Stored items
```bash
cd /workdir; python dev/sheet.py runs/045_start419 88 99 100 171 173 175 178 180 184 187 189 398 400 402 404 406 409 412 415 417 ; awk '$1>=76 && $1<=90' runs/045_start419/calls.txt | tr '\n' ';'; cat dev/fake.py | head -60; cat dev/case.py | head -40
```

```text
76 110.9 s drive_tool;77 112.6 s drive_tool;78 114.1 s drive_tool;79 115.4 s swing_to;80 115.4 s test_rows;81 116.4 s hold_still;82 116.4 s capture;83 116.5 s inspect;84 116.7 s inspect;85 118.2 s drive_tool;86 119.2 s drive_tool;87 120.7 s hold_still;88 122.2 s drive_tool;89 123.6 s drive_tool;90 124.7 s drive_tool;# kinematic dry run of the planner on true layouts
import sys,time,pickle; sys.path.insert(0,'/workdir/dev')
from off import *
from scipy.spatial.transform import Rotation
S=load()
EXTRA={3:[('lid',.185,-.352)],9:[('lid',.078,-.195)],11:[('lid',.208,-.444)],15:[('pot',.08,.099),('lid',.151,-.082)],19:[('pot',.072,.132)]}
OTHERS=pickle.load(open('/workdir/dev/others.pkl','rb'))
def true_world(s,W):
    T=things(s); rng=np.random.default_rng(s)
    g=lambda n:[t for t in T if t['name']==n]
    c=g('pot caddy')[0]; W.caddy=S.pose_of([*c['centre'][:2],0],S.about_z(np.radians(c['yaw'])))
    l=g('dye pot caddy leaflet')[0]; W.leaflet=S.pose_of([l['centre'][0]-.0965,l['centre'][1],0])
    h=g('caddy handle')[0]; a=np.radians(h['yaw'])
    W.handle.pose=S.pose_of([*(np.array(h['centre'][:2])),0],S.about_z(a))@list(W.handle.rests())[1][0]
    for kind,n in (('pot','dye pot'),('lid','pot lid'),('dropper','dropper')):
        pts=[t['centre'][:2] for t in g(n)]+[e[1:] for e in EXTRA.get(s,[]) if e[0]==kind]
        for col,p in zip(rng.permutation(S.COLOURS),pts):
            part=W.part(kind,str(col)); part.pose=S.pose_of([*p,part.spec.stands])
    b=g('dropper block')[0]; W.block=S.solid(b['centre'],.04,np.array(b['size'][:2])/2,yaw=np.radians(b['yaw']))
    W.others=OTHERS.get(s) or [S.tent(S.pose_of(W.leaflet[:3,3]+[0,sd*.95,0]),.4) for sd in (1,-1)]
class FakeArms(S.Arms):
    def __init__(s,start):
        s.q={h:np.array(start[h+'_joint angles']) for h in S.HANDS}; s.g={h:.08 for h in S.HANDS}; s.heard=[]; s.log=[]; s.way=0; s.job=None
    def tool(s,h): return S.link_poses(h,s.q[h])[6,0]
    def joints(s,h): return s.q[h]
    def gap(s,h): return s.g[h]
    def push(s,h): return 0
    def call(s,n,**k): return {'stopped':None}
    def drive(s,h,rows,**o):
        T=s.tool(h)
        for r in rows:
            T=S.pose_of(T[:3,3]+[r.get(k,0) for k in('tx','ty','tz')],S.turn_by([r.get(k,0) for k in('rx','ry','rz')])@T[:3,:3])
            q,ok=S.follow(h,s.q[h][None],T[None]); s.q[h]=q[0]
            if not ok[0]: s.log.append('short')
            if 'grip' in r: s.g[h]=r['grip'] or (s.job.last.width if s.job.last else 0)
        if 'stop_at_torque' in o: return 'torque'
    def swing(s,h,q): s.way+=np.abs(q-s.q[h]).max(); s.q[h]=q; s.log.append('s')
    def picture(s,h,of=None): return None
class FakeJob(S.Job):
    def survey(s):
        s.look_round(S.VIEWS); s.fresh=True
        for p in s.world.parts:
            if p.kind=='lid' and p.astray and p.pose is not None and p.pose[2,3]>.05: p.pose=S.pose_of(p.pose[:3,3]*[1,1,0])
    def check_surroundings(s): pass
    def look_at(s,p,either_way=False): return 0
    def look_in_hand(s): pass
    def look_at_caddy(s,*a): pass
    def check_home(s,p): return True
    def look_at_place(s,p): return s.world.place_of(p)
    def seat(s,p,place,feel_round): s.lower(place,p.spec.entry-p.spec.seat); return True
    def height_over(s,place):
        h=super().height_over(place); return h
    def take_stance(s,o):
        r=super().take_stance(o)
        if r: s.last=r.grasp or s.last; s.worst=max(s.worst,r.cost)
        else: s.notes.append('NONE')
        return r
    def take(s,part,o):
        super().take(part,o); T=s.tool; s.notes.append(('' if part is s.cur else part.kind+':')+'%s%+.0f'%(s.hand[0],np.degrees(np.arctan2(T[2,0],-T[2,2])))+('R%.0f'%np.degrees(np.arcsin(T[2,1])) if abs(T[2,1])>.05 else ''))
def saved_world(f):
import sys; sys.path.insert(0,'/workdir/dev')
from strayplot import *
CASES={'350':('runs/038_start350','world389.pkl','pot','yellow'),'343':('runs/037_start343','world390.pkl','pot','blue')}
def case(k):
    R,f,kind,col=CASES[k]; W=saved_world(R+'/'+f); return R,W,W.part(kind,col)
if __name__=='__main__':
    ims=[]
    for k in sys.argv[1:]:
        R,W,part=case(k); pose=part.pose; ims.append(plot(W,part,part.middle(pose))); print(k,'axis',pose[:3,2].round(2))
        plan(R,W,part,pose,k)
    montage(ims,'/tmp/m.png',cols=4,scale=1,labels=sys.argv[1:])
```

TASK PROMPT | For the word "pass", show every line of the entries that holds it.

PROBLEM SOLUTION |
    def check_surroundings(s): pass
    def look_in_hand(s): pass
    def look_at_caddy(s,*a): pass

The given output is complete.